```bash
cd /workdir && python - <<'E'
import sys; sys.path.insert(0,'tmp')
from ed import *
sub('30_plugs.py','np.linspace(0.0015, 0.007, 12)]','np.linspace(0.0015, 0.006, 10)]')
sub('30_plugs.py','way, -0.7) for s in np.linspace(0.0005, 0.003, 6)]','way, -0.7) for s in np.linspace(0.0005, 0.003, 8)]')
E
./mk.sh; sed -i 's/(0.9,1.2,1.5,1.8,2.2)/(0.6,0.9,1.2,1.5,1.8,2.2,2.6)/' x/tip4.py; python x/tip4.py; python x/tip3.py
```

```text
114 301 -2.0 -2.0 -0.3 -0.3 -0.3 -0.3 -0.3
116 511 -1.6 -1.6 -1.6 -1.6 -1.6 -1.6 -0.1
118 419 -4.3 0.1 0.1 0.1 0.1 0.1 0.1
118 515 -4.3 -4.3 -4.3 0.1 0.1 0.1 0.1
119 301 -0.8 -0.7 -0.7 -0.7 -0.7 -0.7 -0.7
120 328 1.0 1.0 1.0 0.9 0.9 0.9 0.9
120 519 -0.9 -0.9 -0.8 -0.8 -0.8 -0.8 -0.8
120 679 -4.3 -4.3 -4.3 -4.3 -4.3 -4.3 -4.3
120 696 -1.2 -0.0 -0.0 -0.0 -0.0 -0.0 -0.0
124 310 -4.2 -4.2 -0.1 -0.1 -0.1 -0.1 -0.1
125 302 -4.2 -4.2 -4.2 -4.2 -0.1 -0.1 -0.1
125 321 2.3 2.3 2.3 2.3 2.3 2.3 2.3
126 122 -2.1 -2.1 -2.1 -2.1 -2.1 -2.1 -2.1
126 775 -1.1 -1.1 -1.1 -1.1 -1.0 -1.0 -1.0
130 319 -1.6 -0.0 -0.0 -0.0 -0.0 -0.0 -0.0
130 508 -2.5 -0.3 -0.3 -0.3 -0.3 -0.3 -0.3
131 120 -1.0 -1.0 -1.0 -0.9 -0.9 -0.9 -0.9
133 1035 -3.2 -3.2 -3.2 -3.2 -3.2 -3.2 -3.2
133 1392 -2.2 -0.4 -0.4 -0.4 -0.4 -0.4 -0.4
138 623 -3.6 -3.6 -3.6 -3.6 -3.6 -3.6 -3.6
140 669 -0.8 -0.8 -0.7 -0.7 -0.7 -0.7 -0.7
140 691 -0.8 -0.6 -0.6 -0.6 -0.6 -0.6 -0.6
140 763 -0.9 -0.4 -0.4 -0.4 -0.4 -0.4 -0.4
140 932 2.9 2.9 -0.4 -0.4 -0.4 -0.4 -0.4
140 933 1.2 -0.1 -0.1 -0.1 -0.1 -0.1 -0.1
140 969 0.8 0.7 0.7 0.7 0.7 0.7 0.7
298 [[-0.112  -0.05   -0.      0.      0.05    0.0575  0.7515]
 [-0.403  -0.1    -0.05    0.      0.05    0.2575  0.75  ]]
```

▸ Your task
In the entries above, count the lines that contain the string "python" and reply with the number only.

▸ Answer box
2